For Marlow, this scene is the first clear indication that Kurtz isn’t the kind, principled man he was told to expect, but rather a bloodthirsty lunatic. A man who collects native people’s heads as trophies and uses them to decorate his house either never truly believed in the nobility of “civilization” or, as the Russian seems to believe, gave up on these beliefs long ago thanks to the wild, perilous jungle’s influence. In fact, headhunting is one of the most classic Western stereotypes about what is wrong with “savage” native people in the rest of the world. It was even frequently used as an example of why Europeans needed to “civilize” non-white people by force. Yet, historically, displaying heads on stakes is actually a predominantly European trend. Thus, by depicting Kurtz as a headhunter, Conrad turns this stereotype on its head and emphasizes how Kurtz has really become a “savage” through his time in the Congo (and how European colonizers’ customs are far more depraved and immoral than Congolese people’s).

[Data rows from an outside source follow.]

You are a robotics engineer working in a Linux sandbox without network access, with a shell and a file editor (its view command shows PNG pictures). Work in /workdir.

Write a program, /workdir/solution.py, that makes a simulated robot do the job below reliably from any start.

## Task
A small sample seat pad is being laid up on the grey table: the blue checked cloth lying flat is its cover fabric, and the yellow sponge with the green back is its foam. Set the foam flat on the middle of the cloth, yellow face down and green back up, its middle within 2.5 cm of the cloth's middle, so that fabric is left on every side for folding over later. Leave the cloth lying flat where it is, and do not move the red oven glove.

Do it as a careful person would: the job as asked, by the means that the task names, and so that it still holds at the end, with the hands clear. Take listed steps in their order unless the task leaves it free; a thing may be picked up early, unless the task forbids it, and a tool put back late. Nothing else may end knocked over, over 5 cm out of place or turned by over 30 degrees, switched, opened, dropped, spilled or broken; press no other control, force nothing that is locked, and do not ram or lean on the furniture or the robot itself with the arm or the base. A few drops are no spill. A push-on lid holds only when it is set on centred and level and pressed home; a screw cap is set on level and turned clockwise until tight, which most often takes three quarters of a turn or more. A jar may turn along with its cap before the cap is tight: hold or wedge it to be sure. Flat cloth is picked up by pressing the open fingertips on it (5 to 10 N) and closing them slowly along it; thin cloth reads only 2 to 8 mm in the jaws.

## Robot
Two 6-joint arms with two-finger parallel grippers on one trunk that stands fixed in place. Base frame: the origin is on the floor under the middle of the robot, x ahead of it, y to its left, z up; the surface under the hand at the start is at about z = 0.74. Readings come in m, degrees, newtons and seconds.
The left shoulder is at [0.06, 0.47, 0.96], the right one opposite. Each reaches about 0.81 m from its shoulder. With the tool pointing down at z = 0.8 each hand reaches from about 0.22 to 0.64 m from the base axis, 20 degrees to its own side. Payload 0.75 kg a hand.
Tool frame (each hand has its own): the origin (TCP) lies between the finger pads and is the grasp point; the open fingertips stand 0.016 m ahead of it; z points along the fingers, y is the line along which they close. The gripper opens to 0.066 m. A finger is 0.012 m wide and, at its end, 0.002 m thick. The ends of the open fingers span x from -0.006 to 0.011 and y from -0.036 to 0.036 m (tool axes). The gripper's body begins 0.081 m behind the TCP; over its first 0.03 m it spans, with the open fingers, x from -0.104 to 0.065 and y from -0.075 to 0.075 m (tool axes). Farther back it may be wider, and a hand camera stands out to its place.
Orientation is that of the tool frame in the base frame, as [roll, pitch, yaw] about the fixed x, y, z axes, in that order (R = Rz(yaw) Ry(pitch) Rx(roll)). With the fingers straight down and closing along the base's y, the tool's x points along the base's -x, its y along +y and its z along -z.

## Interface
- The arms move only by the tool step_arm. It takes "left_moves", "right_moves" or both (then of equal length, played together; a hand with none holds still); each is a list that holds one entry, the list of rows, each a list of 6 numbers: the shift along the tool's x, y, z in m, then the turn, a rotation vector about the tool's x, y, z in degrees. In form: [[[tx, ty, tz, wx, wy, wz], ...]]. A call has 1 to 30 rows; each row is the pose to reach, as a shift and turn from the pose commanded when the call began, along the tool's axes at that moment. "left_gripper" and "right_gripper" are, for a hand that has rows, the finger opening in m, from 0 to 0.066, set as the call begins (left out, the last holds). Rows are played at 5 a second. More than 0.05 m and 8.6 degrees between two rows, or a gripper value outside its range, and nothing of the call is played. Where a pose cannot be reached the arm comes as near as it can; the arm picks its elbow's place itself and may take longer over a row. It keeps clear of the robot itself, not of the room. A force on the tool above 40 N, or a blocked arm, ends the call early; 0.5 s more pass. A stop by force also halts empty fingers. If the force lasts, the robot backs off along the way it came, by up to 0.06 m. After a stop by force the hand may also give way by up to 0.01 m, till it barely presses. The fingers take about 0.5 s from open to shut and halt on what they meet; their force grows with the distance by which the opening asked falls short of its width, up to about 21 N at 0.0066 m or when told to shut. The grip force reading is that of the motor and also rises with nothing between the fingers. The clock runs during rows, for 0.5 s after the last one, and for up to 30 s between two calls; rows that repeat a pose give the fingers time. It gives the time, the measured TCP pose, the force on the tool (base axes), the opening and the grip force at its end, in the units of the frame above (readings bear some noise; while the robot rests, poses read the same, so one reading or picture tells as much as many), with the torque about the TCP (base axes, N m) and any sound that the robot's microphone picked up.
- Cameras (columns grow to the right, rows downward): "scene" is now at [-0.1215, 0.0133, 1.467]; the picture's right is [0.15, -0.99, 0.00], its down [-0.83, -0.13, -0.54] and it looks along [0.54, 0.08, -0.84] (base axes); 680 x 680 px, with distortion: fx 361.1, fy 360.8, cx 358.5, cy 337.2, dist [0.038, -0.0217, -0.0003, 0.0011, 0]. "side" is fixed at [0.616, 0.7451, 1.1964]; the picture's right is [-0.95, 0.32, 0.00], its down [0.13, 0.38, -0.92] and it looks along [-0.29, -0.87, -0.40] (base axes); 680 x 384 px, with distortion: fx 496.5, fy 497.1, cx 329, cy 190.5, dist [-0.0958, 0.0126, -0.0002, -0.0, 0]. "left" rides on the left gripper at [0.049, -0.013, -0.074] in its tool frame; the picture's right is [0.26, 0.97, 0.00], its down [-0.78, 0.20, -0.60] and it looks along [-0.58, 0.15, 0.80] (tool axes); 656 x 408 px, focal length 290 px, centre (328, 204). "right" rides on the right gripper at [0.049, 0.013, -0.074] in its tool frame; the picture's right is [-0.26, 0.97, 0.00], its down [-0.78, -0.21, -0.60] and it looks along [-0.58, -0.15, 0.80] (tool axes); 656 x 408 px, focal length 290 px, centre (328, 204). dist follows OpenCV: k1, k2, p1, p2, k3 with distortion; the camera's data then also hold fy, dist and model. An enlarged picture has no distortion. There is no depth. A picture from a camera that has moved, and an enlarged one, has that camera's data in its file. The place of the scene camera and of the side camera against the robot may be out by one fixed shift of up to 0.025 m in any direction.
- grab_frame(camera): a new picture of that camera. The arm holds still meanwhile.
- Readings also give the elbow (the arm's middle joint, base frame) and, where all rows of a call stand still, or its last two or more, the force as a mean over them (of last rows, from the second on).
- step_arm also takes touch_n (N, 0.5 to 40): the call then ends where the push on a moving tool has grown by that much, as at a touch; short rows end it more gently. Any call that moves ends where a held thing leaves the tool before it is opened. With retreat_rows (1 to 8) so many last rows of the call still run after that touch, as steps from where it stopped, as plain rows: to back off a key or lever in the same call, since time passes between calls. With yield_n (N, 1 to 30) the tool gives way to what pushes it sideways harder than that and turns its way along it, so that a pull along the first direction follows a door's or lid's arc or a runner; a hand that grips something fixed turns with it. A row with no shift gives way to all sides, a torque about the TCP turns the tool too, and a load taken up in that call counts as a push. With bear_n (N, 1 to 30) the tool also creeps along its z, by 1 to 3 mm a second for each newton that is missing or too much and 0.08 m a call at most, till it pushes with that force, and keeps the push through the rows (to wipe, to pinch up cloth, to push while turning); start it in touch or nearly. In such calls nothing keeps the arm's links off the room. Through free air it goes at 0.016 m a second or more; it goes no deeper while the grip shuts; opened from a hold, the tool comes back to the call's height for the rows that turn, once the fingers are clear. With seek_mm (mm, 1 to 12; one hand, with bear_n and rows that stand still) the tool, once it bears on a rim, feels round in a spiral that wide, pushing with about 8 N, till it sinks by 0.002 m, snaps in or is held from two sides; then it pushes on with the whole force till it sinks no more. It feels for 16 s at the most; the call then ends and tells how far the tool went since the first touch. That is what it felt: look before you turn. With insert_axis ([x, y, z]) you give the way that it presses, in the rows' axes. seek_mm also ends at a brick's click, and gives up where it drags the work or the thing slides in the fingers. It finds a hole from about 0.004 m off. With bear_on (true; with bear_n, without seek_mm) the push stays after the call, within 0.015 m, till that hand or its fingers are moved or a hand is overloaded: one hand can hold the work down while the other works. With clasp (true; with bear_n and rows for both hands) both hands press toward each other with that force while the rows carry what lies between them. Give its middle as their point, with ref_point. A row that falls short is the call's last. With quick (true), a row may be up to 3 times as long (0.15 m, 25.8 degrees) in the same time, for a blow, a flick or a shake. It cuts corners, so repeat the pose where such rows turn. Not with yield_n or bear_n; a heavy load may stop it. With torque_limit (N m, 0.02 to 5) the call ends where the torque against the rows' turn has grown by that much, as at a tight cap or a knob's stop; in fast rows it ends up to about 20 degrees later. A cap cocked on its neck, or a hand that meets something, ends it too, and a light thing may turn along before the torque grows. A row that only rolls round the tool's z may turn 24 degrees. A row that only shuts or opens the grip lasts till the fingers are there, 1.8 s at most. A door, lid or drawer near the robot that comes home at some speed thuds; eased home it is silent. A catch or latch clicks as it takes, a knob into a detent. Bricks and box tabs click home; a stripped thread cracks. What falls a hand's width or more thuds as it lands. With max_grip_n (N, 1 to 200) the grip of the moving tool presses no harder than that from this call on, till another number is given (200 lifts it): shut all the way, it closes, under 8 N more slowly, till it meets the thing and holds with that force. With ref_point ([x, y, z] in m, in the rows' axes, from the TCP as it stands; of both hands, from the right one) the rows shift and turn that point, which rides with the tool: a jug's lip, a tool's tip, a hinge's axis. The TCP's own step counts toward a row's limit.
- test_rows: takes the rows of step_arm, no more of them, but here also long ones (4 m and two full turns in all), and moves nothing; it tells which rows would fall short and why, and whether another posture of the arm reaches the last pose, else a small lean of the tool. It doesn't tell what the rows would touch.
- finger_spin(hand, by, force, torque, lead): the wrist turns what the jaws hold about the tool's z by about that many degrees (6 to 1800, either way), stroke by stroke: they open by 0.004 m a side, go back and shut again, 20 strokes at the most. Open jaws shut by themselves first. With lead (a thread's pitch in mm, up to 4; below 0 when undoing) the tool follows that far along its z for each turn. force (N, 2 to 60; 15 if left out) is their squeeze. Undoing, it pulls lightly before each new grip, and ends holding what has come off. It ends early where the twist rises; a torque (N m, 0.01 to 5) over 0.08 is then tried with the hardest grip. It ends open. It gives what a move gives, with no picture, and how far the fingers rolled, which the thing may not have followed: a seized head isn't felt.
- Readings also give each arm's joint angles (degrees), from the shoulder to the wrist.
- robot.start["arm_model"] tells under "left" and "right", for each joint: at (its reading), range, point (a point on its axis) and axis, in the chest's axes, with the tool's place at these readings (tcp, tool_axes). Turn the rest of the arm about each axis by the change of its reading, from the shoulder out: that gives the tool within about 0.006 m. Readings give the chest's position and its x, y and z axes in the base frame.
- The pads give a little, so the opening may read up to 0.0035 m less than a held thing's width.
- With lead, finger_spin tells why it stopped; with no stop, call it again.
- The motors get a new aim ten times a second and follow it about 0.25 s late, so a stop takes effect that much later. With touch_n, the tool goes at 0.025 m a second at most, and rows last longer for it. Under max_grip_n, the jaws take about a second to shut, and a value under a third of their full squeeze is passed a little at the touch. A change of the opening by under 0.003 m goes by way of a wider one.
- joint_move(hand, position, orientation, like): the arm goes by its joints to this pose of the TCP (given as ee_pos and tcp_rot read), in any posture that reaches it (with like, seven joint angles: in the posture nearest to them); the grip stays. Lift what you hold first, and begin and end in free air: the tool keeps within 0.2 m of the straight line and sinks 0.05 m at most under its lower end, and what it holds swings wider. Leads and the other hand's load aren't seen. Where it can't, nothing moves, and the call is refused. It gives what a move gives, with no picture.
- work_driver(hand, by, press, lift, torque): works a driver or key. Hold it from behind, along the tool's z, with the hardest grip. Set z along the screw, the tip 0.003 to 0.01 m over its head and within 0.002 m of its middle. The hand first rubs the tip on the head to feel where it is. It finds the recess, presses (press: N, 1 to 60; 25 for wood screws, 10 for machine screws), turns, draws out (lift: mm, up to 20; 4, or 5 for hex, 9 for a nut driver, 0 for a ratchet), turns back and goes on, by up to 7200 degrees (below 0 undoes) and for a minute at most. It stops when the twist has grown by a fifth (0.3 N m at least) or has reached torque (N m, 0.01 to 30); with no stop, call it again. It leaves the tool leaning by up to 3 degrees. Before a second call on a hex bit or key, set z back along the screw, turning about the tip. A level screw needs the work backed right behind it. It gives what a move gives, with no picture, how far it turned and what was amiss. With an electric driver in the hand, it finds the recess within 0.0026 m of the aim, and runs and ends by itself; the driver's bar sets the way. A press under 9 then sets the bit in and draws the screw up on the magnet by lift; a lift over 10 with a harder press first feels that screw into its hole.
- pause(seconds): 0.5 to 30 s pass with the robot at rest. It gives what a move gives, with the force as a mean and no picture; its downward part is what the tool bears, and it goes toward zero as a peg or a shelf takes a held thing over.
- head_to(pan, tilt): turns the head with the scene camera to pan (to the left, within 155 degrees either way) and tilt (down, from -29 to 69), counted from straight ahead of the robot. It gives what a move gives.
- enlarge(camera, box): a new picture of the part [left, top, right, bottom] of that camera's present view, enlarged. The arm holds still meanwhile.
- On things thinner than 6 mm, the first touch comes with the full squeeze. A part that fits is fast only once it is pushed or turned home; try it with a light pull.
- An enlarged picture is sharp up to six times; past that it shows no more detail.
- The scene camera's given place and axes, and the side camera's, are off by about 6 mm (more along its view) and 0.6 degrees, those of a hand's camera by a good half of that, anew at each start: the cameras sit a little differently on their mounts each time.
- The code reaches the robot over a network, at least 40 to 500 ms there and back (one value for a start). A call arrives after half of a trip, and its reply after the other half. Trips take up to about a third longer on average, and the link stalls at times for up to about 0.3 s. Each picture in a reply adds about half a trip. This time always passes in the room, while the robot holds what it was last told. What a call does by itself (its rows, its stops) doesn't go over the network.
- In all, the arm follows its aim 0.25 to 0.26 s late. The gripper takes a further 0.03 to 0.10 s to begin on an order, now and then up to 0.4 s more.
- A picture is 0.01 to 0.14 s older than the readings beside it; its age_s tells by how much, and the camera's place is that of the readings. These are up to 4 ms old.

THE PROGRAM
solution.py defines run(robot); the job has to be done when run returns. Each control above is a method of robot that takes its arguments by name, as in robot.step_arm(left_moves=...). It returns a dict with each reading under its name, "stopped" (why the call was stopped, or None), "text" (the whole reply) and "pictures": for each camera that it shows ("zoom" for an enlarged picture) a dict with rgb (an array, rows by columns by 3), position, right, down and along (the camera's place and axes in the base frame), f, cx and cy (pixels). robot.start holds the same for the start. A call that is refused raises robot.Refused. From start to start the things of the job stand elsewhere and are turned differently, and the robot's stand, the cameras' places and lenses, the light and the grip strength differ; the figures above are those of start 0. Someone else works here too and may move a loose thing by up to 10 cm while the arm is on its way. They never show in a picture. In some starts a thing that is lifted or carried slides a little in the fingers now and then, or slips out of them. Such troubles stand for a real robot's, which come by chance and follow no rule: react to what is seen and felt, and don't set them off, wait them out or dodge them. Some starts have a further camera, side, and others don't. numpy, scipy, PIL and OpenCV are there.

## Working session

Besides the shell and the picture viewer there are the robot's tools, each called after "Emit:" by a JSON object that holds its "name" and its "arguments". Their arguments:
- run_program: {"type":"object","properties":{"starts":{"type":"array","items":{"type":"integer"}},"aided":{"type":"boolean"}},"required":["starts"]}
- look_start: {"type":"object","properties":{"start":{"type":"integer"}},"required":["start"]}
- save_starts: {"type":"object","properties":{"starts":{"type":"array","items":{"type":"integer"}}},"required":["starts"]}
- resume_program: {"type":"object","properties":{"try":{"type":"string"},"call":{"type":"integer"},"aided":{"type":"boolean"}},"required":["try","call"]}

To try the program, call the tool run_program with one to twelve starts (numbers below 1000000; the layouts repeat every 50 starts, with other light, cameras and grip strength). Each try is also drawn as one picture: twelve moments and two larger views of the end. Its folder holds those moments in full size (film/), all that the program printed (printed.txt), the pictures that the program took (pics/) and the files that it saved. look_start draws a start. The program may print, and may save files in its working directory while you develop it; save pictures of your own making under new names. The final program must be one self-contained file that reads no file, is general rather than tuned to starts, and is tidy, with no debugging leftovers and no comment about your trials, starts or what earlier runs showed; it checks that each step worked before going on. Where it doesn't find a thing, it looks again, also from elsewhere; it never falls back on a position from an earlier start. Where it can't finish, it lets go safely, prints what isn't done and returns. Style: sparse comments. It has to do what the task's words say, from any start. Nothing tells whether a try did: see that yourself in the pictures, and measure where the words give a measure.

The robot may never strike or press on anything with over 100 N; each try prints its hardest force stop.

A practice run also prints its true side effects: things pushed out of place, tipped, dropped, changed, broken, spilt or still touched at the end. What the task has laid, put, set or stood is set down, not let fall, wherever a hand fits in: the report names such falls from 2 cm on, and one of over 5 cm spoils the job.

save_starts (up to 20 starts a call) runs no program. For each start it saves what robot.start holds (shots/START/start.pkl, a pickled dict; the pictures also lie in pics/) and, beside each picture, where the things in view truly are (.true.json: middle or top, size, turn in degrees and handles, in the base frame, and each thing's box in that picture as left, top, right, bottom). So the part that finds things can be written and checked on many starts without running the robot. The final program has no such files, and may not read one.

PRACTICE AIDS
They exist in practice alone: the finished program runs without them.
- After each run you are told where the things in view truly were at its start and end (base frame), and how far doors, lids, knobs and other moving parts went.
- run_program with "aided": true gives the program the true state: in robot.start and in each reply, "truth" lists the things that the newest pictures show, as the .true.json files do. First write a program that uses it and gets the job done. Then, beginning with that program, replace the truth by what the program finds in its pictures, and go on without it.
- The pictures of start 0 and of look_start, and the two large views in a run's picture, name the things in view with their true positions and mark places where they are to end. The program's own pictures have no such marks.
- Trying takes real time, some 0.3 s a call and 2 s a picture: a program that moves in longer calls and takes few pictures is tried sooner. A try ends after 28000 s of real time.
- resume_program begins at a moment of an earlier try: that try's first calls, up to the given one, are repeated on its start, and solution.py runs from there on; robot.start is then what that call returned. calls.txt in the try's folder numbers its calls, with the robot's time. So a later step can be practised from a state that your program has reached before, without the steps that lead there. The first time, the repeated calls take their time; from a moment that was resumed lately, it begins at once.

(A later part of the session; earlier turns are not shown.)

This passage depicts the dead man’s shrunken head in grotesque visual detail, which is designed to shock the reader with its brutality, just as it shocks Marlow. The head’s “sunken” and “shrunken” appearance emphasizes how Kurtz turned a human being into something less than human—something withered, distorted, and repulsive.This imagery serves as a key turning point in the book, because it marks the beginning of the end of Marlow’s illusions about Kurtz. Crucially, this is the only time in the entire novella that Conrad describes a native African person by referring to their actual facial features, rather than their mere bodies, actions, or even shadows. For instance, in one typical passage, he recalls seeing “vague forms of men running bent double, leaping, gliding, distinct, incomplete, evanescent.” In a way, then, the heads on stakes are the most humanizing depiction of Africans in the whole book—a fact that may be as disturbing to contemporary readers as the imagery itself. Thus, regardless of whether this reflects Joseph Conrad’s racism or just his characters’, this passage quite literally puts a face to the pervasive racism and dehumanizing attitudes toward Africans that predominated in the Belgian Congo.